Auto HDR: belichtingsver. 1,0 EV ― Auto HDR: belichtingsver. 6,0 EV:
Stelt het belichtingsverschil in op basis van het contrast van het onderwerp. Selecteer het
optimale niveau tussen 1,0 EV (zwak) en 6,0 EV (sterk).
Bijvoorbeeld, als u de belichtingswaarde instelt op 2,0 EV, worden drie beelden
samengesteld met de volgende belichtingsniveaus: −1,0 EV, correcte belichting en +1,0 EV.
Opmerking
[Auto HDR] is niet beschikbaar voor RAW-beelden.
[Auto HDR] is niet beschikbaar in de volgende opnamefuncties:
[Slim automatisch]
[Superieur automat.]
[Panorama d. beweg.]
[Scènekeuze]
Als [NR Multi Frame] is geselecteerd, kunt u [Auto HDR] niet selecteren.

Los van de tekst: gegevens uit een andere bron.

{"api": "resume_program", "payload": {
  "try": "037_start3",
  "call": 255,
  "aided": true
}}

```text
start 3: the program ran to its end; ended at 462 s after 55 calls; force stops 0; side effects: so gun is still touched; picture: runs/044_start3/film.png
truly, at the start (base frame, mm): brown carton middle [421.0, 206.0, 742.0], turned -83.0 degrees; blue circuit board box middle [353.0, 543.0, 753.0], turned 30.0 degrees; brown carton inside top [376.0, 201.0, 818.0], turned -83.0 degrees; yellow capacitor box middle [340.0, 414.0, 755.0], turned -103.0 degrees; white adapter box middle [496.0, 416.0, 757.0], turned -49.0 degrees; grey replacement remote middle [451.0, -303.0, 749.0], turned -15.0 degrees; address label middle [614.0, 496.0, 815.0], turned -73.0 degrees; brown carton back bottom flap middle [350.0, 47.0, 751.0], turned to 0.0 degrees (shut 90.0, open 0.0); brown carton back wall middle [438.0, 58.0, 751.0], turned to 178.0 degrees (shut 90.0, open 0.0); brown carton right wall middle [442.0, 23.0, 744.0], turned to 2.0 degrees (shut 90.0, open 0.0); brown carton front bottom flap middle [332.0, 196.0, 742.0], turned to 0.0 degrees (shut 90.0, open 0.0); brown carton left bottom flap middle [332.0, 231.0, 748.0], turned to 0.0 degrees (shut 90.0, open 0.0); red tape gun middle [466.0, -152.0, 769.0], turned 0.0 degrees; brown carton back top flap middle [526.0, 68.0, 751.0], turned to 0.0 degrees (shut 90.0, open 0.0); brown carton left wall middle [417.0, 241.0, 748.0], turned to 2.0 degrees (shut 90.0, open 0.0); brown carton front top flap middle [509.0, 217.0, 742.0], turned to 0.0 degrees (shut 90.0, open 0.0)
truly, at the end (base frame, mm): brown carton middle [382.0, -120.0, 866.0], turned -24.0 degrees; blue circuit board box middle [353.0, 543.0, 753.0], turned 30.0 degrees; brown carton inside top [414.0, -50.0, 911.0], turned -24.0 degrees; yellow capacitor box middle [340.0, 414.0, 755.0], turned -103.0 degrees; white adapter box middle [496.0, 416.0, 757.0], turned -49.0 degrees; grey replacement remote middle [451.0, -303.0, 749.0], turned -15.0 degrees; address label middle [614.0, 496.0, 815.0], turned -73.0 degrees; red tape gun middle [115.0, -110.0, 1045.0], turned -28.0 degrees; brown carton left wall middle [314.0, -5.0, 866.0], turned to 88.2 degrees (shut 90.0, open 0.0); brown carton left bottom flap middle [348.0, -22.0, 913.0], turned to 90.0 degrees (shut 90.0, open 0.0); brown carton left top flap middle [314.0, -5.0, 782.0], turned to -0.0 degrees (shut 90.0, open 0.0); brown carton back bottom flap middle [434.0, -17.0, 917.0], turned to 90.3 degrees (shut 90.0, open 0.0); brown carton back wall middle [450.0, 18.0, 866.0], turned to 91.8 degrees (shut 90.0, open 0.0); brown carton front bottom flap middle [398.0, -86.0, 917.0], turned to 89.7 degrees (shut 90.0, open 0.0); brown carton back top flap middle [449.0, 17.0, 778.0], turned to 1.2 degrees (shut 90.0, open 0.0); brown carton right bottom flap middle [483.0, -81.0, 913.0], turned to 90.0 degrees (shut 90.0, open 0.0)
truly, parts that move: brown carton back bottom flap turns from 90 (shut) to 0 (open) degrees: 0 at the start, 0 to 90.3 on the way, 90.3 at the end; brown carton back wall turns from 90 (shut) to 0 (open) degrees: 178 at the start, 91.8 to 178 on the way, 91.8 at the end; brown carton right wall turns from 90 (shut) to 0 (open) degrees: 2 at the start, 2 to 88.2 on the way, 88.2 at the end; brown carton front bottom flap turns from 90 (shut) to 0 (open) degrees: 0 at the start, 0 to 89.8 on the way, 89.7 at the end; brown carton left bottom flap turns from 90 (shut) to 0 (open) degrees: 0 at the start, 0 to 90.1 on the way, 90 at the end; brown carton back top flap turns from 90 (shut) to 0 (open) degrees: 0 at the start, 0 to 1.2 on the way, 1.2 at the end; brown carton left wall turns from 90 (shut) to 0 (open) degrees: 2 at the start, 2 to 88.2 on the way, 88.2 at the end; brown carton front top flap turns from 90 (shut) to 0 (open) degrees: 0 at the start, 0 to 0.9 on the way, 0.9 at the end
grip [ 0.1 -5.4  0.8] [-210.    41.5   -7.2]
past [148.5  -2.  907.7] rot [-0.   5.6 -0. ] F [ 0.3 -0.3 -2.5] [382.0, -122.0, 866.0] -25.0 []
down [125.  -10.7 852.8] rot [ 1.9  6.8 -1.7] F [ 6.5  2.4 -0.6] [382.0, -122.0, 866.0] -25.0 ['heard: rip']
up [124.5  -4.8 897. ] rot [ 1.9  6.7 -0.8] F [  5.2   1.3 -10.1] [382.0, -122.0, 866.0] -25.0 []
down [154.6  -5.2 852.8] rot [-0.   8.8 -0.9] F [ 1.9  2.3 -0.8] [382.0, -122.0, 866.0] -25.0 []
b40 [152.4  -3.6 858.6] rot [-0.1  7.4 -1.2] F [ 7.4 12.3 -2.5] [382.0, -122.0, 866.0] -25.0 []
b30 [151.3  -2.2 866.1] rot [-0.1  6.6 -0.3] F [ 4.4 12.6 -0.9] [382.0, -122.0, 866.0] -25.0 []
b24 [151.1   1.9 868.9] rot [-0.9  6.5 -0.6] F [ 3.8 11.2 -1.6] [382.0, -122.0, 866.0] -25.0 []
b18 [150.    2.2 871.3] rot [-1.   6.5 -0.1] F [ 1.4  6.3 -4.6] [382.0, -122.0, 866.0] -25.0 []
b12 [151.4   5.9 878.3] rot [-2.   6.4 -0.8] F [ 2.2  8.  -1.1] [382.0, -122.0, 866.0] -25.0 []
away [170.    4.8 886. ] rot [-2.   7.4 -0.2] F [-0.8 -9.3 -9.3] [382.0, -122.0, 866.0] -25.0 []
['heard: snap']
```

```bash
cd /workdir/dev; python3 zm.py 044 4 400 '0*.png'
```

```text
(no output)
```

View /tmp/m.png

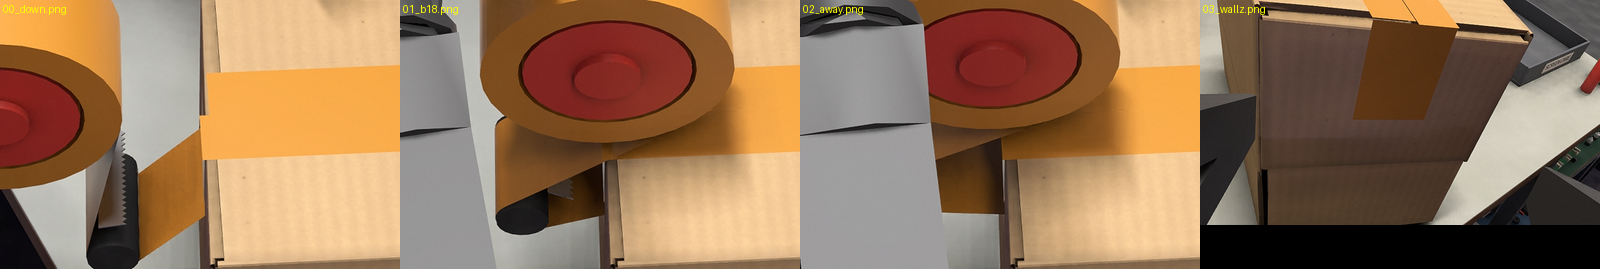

Wanneer [Foto-effect] is ingesteld op iets anders dan [Uit], kunt u [Auto HDR] niet
selecteren.
Wanneer [Beeldprofiel] is ingesteld op iets anders dan [Uit], kunt u [Auto HDR] niet
instellen.
U kunt de volgende opname niet eerder maken dan dat het opslagproces na het
opnemen is voltooid.
U krijgt mogelijk niet het gewenste effect, afhankelijk van het luminantieverschil van een
onderwerp en de opnameomstandigheden.
Wanneer de flitser wordt gebruikt, heeft deze functie weinig effect.
Wanneer de scène weinig contrast heeft, of wanneer apparaatbeweging of
onderwerpbeweging optreedt, kunt u mogelijk geen goede HDR-beelden maken.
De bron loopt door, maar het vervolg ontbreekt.